Il libro è sostanzialmente un canzoniere d’amo­re dedicato a Cristiana, in eco di quello dedicato a Laura dal Petrarca oltre mezzo millennio fa. Ciò accade perché in poesia nulla si crea e nulla va distrutto, esattamente come Lavoisier ha illustrato nella sua legge della massa che vale per la materia grezza. Anche nei sentimenti e nella poesia la conclusione risiede nel­l’evidenza che “tutto si trasforma”, come diceva lo scienziato francese. La trasformazione attuata da Adelfo consiste nel fatto che questo libro di memorie poetiche è costruito in chiave di un viaggio di ritorno alla vita, cioè à rebours, all’incontrario.
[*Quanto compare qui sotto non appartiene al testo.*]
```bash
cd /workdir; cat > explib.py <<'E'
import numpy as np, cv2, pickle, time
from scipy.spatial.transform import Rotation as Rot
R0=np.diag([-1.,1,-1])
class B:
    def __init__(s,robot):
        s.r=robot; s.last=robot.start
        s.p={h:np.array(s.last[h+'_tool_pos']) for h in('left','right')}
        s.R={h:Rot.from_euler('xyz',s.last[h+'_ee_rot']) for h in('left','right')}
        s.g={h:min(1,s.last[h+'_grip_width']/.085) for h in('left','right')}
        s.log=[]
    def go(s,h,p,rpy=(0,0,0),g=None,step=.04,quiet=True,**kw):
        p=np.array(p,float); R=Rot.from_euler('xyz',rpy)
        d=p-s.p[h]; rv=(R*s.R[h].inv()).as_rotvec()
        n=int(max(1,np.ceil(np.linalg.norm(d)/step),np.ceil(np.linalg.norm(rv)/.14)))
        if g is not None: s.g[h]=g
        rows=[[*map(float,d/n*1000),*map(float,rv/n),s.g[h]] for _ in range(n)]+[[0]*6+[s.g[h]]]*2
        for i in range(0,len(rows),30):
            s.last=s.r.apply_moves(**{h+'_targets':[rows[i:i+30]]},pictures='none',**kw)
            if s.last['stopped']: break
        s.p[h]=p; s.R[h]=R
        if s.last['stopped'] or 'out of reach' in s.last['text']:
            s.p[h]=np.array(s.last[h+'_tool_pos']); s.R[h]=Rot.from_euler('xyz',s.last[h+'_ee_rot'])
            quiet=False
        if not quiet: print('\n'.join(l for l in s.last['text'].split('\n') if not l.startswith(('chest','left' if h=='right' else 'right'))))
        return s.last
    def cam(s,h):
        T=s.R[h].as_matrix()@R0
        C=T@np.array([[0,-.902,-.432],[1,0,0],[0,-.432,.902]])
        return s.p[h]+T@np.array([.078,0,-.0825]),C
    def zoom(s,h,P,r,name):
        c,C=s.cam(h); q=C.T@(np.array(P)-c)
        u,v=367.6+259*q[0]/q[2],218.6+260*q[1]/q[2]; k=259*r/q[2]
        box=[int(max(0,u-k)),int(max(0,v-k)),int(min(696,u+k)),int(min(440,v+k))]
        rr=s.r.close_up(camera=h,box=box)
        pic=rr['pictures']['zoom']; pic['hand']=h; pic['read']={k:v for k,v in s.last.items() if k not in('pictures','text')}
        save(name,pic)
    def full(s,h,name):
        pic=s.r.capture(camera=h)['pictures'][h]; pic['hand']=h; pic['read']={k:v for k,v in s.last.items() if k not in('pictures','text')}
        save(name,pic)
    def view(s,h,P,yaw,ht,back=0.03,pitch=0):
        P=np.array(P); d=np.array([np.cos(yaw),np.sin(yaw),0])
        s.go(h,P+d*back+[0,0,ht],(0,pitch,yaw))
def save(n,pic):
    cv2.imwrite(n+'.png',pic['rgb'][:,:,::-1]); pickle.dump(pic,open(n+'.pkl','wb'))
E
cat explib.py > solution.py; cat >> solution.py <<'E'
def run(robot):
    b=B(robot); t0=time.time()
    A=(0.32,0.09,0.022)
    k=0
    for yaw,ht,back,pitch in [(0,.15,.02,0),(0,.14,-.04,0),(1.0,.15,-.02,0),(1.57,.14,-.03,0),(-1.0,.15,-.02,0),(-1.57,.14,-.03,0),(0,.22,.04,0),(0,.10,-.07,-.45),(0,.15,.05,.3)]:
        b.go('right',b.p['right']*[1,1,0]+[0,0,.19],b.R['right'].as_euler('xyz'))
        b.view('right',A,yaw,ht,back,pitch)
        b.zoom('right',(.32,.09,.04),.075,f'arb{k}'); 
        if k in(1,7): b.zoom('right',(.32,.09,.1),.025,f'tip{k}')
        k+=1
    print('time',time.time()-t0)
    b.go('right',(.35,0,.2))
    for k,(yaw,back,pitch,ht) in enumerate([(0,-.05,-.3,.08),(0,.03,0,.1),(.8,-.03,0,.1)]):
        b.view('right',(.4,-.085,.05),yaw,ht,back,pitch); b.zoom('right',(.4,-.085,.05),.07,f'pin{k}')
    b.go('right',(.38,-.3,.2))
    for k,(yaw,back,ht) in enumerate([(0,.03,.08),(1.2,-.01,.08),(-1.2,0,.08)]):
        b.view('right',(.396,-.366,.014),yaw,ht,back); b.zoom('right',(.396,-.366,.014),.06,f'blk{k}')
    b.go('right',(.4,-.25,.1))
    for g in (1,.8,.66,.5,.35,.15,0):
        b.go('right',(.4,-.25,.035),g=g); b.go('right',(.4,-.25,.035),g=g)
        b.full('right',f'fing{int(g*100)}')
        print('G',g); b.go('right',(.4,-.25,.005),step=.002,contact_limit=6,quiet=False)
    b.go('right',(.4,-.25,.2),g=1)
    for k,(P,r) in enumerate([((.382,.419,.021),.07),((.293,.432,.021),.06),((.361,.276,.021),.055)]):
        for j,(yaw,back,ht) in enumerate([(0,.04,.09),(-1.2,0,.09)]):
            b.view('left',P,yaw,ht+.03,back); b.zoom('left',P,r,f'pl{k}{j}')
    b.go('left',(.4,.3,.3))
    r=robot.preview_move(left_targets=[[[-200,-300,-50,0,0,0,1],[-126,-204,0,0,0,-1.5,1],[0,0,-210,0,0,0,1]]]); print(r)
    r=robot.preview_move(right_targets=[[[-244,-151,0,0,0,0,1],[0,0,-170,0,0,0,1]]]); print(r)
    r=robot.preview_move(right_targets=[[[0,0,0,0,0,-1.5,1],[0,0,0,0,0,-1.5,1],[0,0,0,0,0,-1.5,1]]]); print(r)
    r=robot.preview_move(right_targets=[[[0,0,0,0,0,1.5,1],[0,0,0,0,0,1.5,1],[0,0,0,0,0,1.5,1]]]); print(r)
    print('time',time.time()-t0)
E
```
Anziché essere un diario cronologico degli eventi che si susseguono, come se fosse il giornale di bordo redatto dal capitano della nave, è una sorta di prosimetro, romanzo poetico costruito come un ritorno al passato o meglio ancora come un sogno ad occhi aperti in cui il passato ritorna visibile e vivibile nel tempo presente. Precisamente è un nostos, carico di nostalgia e di bellezza. Adelfo Maurizio Forni ha realizzato, dunque, ciò che da sempre è stato l’obbiettivo di ogni artista: fare della propria vita la sua personale e ricapitolativa opera d’arte.